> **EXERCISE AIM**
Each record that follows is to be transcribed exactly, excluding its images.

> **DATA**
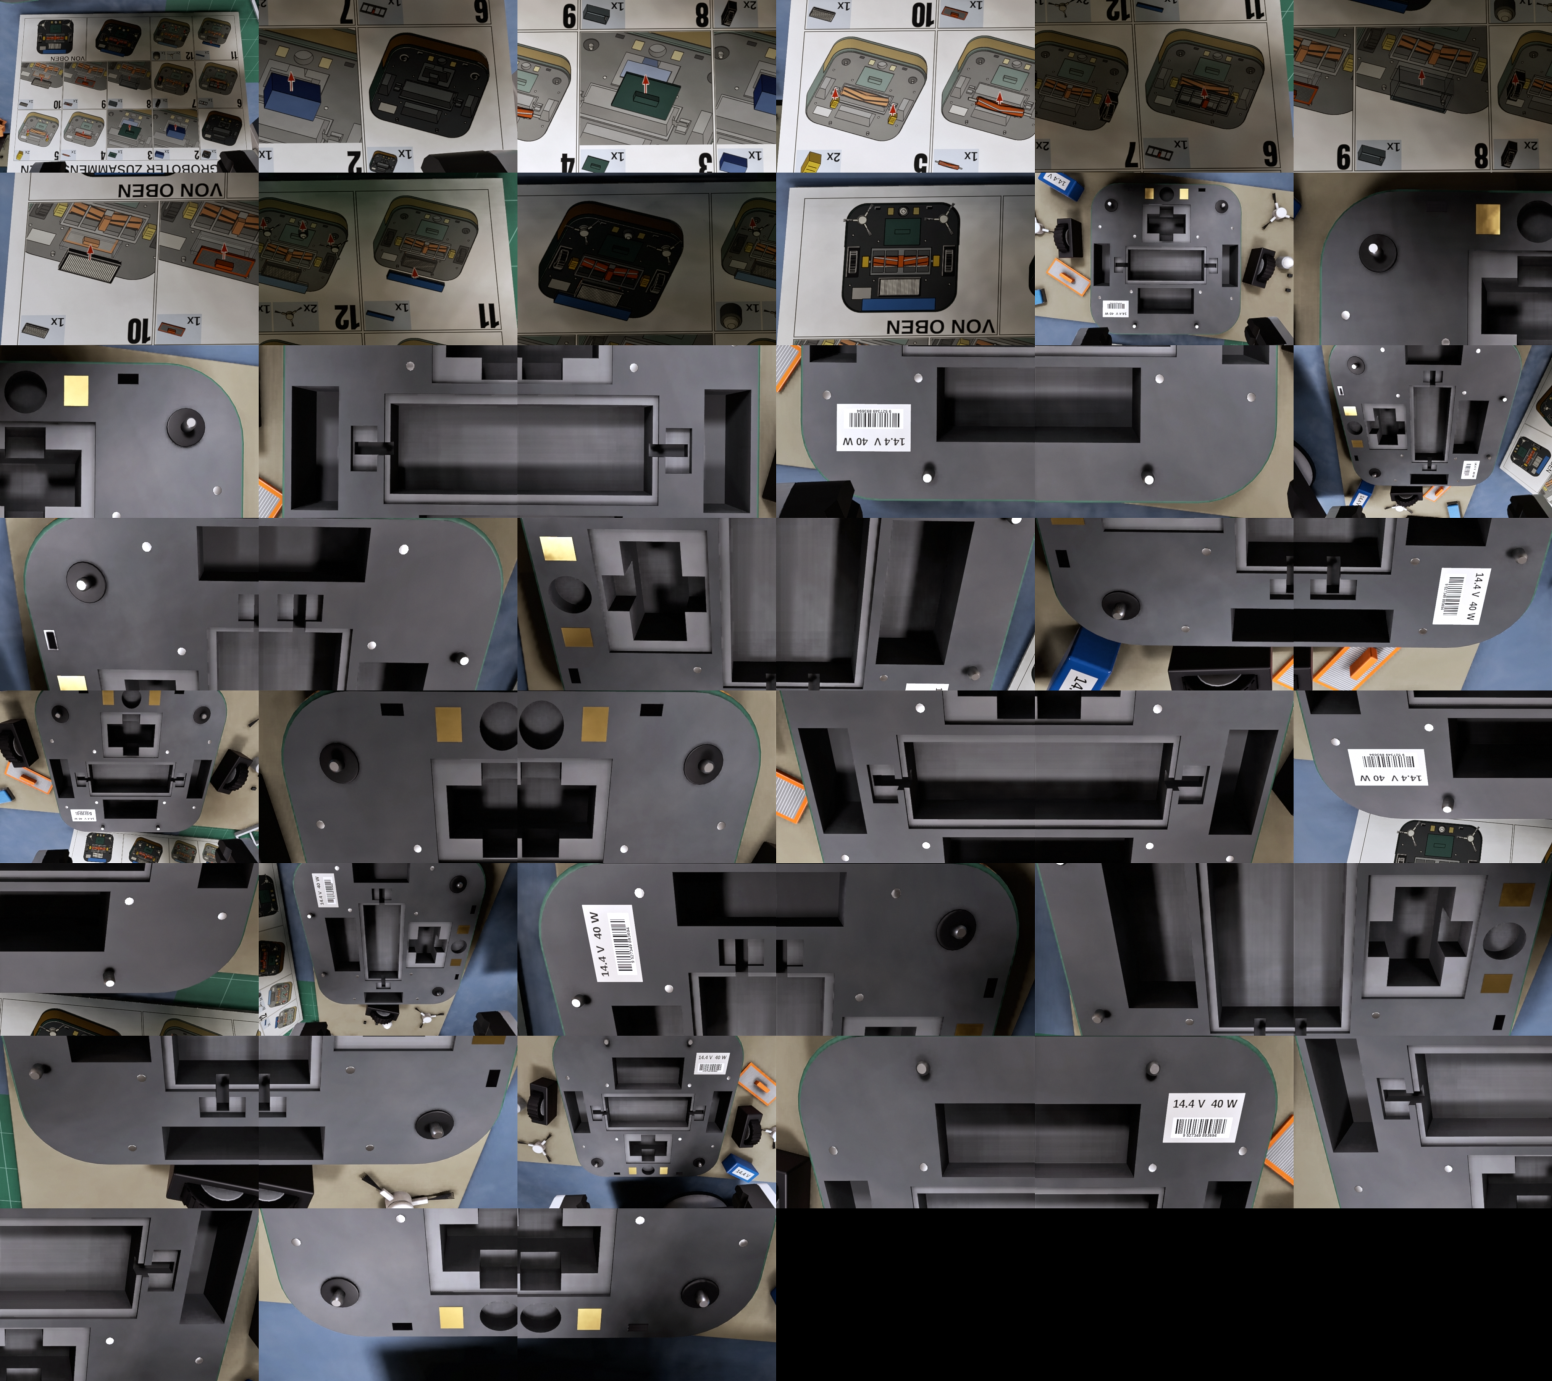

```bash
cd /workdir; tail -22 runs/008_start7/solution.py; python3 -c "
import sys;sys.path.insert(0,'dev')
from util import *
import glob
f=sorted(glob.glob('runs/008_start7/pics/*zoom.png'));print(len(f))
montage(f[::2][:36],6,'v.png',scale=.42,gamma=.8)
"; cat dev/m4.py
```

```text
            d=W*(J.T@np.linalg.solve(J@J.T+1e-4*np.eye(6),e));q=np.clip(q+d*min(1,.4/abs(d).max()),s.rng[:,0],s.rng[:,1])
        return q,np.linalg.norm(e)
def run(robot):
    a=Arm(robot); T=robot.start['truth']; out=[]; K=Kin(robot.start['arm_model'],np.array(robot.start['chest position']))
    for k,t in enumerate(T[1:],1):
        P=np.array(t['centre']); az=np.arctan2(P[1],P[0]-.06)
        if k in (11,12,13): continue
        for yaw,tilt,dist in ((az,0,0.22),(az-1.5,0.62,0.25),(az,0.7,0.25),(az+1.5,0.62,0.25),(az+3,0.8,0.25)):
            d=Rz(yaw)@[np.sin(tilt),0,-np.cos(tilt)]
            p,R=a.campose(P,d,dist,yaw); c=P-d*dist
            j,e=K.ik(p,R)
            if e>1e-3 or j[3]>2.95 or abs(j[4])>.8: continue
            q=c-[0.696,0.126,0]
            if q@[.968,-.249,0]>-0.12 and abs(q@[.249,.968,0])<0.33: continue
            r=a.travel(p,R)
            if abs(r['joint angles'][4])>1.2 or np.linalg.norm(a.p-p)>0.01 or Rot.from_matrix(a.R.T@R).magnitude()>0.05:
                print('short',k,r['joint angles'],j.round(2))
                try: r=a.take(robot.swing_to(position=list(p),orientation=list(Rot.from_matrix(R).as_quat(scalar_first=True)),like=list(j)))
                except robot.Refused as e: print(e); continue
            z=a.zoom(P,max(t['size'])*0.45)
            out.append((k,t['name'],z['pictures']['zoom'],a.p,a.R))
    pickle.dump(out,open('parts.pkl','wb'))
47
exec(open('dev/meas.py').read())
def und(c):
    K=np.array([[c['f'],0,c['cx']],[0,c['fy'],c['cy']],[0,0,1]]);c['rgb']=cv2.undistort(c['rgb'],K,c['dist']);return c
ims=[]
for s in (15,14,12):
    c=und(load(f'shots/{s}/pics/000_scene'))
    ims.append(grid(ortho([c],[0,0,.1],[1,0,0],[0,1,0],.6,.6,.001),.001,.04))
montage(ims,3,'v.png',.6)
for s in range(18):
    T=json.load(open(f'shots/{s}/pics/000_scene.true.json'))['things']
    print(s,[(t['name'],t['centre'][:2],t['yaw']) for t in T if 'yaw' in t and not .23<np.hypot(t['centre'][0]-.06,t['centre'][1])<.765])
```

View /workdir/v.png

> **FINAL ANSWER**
```bash
cd /workdir; tail -22 runs/008_start7/solution.py; python3 -c "
import sys;sys.path.insert(0,'dev')
from util import *
import glob
f=sorted(glob.glob('runs/008_start7/pics/*zoom.png'));print(len(f))
montage(f[::2][:36],6,'v.png',scale=.42,gamma=.8)
"; cat dev/m4.py
```

```text
            d=W*(J.T@np.linalg.solve(J@J.T+1e-4*np.eye(6),e));q=np.clip(q+d*min(1,.4/abs(d).max()),s.rng[:,0],s.rng[:,1])
        return q,np.linalg.norm(e)
def run(robot):
    a=Arm(robot); T=robot.start['truth']; out=[]; K=Kin(robot.start['arm_model'],np.array(robot.start['chest position']))
    for k,t in enumerate(T[1:],1):
        P=np.array(t['centre']); az=np.arctan2(P[1],P[0]-.06)
        if k in (11,12,13): continue
        for yaw,tilt,dist in ((az,0,0.22),(az-1.5,0.62,0.25),(az,0.7,0.25),(az+1.5,0.62,0.25),(az+3,0.8,0.25)):
            d=Rz(yaw)@[np.sin(tilt),0,-np.cos(tilt)]
            p,R=a.campose(P,d,dist,yaw); c=P-d*dist
            j,e=K.ik(p,R)
            if e>1e-3 or j[3]>2.95 or abs(j[4])>.8: continue
            q=c-[0.696,0.126,0]
            if q@[.968,-.249,0]>-0.12 and abs(q@[.249,.968,0])<0.33: continue
            r=a.travel(p,R)
            if abs(r['joint angles'][4])>1.2 or np.linalg.norm(a.p-p)>0.01 or Rot.from_matrix(a.R.T@R).magnitude()>0.05:
                print('short',k,r['joint angles'],j.round(2))
                try: r=a.take(robot.swing_to(position=list(p),orientation=list(Rot.from_matrix(R).as_quat(scalar_first=True)),like=list(j)))
                except robot.Refused as e: print(e); continue
            z=a.zoom(P,max(t['size'])*0.45)
            out.append((k,t['name'],z['pictures']['zoom'],a.p,a.R))
    pickle.dump(out,open('parts.pkl','wb'))
47
exec(open('dev/meas.py').read())
def und(c):
    K=np.array([[c['f'],0,c['cx']],[0,c['fy'],c['cy']],[0,0,1]]);c['rgb']=cv2.undistort(c['rgb'],K,c['dist']);return c
ims=[]
for s in (15,14,12):
    c=und(load(f'shots/{s}/pics/000_scene'))
    ims.append(grid(ortho([c],[0,0,.1],[1,0,0],[0,1,0],.6,.6,.001),.001,.04))
montage(ims,3,'v.png',.6)
for s in range(18):
    T=json.load(open(f'shots/{s}/pics/000_scene.true.json'))['things']
    print(s,[(t['name'],t['centre'][:2],t['yaw']) for t in T if 'yaw' in t and not .23<np.hypot(t['centre'][0]-.06,t['centre'][1])<.765])
```

View /workdir/v.png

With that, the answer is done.